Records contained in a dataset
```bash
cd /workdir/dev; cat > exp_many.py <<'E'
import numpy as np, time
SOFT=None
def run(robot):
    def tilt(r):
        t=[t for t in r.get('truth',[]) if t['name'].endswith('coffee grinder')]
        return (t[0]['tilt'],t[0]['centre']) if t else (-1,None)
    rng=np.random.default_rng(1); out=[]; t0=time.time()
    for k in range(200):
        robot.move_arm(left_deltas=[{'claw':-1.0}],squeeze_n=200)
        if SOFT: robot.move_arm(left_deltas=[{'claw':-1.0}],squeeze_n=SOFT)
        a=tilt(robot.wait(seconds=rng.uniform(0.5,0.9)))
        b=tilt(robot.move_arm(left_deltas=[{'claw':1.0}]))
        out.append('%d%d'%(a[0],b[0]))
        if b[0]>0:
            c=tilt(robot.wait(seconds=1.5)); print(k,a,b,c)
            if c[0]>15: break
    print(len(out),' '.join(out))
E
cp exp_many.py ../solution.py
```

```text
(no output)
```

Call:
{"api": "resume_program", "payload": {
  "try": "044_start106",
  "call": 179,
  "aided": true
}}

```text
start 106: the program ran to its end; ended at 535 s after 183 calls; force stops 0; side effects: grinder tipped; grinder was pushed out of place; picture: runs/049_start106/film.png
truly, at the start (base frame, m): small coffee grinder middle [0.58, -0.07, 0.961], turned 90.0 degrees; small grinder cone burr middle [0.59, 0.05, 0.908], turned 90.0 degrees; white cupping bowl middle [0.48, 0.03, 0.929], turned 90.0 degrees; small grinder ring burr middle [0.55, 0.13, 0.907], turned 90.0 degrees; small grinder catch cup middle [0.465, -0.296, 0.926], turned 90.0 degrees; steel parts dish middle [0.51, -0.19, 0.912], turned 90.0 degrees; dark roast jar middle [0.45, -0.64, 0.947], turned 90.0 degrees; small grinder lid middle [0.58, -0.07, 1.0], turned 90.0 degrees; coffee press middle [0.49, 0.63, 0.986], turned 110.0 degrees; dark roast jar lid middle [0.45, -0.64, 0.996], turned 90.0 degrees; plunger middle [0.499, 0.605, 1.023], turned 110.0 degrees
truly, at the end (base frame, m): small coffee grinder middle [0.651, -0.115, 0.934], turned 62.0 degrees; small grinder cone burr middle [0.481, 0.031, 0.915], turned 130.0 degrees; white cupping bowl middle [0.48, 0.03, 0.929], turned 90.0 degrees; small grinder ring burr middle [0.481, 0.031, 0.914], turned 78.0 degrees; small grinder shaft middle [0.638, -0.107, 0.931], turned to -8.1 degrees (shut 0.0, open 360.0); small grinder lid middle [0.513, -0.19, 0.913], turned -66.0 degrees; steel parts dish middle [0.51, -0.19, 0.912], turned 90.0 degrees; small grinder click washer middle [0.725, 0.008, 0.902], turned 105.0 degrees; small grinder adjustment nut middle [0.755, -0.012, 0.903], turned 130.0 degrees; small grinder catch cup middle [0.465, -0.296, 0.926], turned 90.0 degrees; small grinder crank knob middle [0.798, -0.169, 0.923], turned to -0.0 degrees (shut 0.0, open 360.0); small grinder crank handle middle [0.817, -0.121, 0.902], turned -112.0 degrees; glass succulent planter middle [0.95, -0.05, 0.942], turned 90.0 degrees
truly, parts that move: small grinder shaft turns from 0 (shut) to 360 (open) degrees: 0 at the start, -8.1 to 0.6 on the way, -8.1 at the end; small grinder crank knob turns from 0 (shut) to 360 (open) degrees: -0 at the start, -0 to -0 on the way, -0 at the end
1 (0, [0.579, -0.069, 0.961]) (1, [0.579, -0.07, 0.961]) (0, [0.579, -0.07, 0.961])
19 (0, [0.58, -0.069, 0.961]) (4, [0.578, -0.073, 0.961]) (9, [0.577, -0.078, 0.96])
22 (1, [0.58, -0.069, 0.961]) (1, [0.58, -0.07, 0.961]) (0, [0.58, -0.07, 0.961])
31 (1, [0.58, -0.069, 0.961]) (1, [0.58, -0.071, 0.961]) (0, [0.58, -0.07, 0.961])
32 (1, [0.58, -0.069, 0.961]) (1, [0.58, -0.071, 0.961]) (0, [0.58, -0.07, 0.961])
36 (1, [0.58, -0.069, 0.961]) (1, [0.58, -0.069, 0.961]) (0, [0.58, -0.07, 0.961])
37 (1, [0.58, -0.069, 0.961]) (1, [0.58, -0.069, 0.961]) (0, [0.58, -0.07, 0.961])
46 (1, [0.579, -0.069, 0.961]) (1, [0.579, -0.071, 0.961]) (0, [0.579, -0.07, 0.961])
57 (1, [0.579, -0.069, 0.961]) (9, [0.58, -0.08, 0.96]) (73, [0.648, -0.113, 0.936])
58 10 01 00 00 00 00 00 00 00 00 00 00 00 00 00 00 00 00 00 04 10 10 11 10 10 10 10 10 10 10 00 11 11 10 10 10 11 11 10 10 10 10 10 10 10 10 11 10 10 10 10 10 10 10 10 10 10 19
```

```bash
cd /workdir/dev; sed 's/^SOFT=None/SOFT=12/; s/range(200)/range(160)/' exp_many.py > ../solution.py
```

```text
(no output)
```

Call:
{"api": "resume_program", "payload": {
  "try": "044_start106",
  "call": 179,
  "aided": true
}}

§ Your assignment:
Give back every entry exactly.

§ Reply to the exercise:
```bash
cd /workdir/dev; cat > exp_many.py <<'E'
import numpy as np, time
SOFT=None
def run(robot):
    def tilt(r):
        t=[t for t in r.get('truth',[]) if t['name'].endswith('coffee grinder')]
        return (t[0]['tilt'],t[0]['centre']) if t else (-1,None)
    rng=np.random.default_rng(1); out=[]; t0=time.time()
    for k in range(200):
        robot.move_arm(left_deltas=[{'claw':-1.0}],squeeze_n=200)
        if SOFT: robot.move_arm(left_deltas=[{'claw':-1.0}],squeeze_n=SOFT)
        a=tilt(robot.wait(seconds=rng.uniform(0.5,0.9)))
        b=tilt(robot.move_arm(left_deltas=[{'claw':1.0}]))
        out.append('%d%d'%(a[0],b[0]))
        if b[0]>0:
            c=tilt(robot.wait(seconds=1.5)); print(k,a,b,c)
            if c[0]>15: break
    print(len(out),' '.join(out))
E
cp exp_many.py ../solution.py
```

```text
(no output)
```

Call:
{"api": "resume_program", "payload": {
  "try": "044_start106",
  "call": 179,
  "aided": true
}}

```text
start 106: the program ran to its end; ended at 535 s after 183 calls; force stops 0; side effects: grinder tipped; grinder was pushed out of place; picture: runs/049_start106/film.png
truly, at the start (base frame, m): small coffee grinder middle [0.58, -0.07, 0.961], turned 90.0 degrees; small grinder cone burr middle [0.59, 0.05, 0.908], turned 90.0 degrees; white cupping bowl middle [0.48, 0.03, 0.929], turned 90.0 degrees; small grinder ring burr middle [0.55, 0.13, 0.907], turned 90.0 degrees; small grinder catch cup middle [0.465, -0.296, 0.926], turned 90.0 degrees; steel parts dish middle [0.51, -0.19, 0.912], turned 90.0 degrees; dark roast jar middle [0.45, -0.64, 0.947], turned 90.0 degrees; small grinder lid middle [0.58, -0.07, 1.0], turned 90.0 degrees; coffee press middle [0.49, 0.63, 0.986], turned 110.0 degrees; dark roast jar lid middle [0.45, -0.64, 0.996], turned 90.0 degrees; plunger middle [0.499, 0.605, 1.023], turned 110.0 degrees
truly, at the end (base frame, m): small coffee grinder middle [0.651, -0.115, 0.934], turned 62.0 degrees; small grinder cone burr middle [0.481, 0.031, 0.915], turned 130.0 degrees; white cupping bowl middle [0.48, 0.03, 0.929], turned 90.0 degrees; small grinder ring burr middle [0.481, 0.031, 0.914], turned 78.0 degrees; small grinder shaft middle [0.638, -0.107, 0.931], turned to -8.1 degrees (shut 0.0, open 360.0); small grinder lid middle [0.513, -0.19, 0.913], turned -66.0 degrees; steel parts dish middle [0.51, -0.19, 0.912], turned 90.0 degrees; small grinder click washer middle [0.725, 0.008, 0.902], turned 105.0 degrees; small grinder adjustment nut middle [0.755, -0.012, 0.903], turned 130.0 degrees; small grinder catch cup middle [0.465, -0.296, 0.926], turned 90.0 degrees; small grinder crank knob middle [0.798, -0.169, 0.923], turned to -0.0 degrees (shut 0.0, open 360.0); small grinder crank handle middle [0.817, -0.121, 0.902], turned -112.0 degrees; glass succulent planter middle [0.95, -0.05, 0.942], turned 90.0 degrees
truly, parts that move: small grinder shaft turns from 0 (shut) to 360 (open) degrees: 0 at the start, -8.1 to 0.6 on the way, -8.1 at the end; small grinder crank knob turns from 0 (shut) to 360 (open) degrees: -0 at the start, -0 to -0 on the way, -0 at the end
1 (0, [0.579, -0.069, 0.961]) (1, [0.579, -0.07, 0.961]) (0, [0.579, -0.07, 0.961])
19 (0, [0.58, -0.069, 0.961]) (4, [0.578, -0.073, 0.961]) (9, [0.577, -0.078, 0.96])
22 (1, [0.58, -0.069, 0.961]) (1, [0.58, -0.07, 0.961]) (0, [0.58, -0.07, 0.961])
31 (1, [0.58, -0.069, 0.961]) (1, [0.58, -0.071, 0.961]) (0, [0.58, -0.07, 0.961])
32 (1, [0.58, -0.069, 0.961]) (1, [0.58, -0.071, 0.961]) (0, [0.58, -0.07, 0.961])
36 (1, [0.58, -0.069, 0.961]) (1, [0.58, -0.069, 0.961]) (0, [0.58, -0.07, 0.961])
37 (1, [0.58, -0.069, 0.961]) (1, [0.58, -0.069, 0.961]) (0, [0.58, -0.07, 0.961])
46 (1, [0.579, -0.069, 0.961]) (1, [0.579, -0.071, 0.961]) (0, [0.579, -0.07, 0.961])
57 (1, [0.579, -0.069, 0.961]) (9, [0.58, -0.08, 0.96]) (73, [0.648, -0.113, 0.936])
58 10 01 00 00 00 00 00 00 00 00 00 00 00 00 00 00 00 00 00 04 10 10 11 10 10 10 10 10 10 10 00 11 11 10 10 10 11 11 10 10 10 10 10 10 10 10 11 10 10 10 10 10 10 10 10 10 10 19
```

```bash
cd /workdir/dev; sed 's/^SOFT=None/SOFT=12/; s/range(200)/range(160)/' exp_many.py > ../solution.py
```

```text
(no output)
```

Call:
{"api": "resume_program", "payload": {
  "try": "044_start106",
  "call": 179,
  "aided": true
}}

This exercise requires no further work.